Simmons embraced mass communication to get his message out, even as he eventually became the butt of jokes for his outfits and flamboyant flair. He was a guest on TV shows led by Merv Griffin, Mike Douglas and Phil Donahue. But David Letterman would prank him and Howard Stern would tease him until he cried. He was mocked in Neil Simon’s The Goodbye Girl on Broadway in 1993, and Eddie Murphy put on white makeup and dressed like him in The Nutty Professor, screaming “I’m a pony!”
Asked if he thought he could motivate people by being silly, Simmons answered, “I think there’s a time to be serious and a time to be silly. It's knowing when to do it. I try to have a nice combination. Being silly cures depression. It catches people off guard and makes them think. But in between that silliness is a lot of seriousness that makes sense. It’s a different kind of training.”

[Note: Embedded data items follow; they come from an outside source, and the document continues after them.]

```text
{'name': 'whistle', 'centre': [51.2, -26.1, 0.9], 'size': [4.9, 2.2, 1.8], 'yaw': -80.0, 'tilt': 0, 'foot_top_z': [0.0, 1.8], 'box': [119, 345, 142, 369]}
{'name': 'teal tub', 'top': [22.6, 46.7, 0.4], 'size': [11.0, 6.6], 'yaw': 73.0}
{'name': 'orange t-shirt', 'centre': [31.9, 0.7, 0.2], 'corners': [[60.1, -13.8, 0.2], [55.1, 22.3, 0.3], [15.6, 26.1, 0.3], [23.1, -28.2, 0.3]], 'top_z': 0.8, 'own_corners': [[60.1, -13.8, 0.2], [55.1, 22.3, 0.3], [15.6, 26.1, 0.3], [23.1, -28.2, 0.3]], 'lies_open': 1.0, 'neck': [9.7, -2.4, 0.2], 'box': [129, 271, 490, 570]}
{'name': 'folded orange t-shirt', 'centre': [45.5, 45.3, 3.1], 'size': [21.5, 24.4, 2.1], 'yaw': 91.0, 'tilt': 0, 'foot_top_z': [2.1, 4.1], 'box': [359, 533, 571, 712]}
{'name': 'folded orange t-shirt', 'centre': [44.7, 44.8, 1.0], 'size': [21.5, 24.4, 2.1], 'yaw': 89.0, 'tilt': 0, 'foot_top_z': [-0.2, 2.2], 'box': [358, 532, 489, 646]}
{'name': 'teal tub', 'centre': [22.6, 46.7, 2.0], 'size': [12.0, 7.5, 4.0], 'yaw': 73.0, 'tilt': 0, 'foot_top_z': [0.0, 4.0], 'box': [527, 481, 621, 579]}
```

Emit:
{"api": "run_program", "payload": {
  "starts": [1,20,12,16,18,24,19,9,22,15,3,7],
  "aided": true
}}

Simmons’ daytime show was seen on 200 U.S. stations as well as in Australia, New Zealand, the Philippines, Japan and South America. His first book, Never Say Diet, was a smash bestseller.
He was known to counsel the severely obese, including Rosalie Bradford, then the world’s heaviest woman on record, and Michael Hebranko, who credited Simmons for helping him lose 700 pounds. Simmons put real people — chubby, balding, non-telegenic — in his exercise videos to make the fitness goals seem reachable.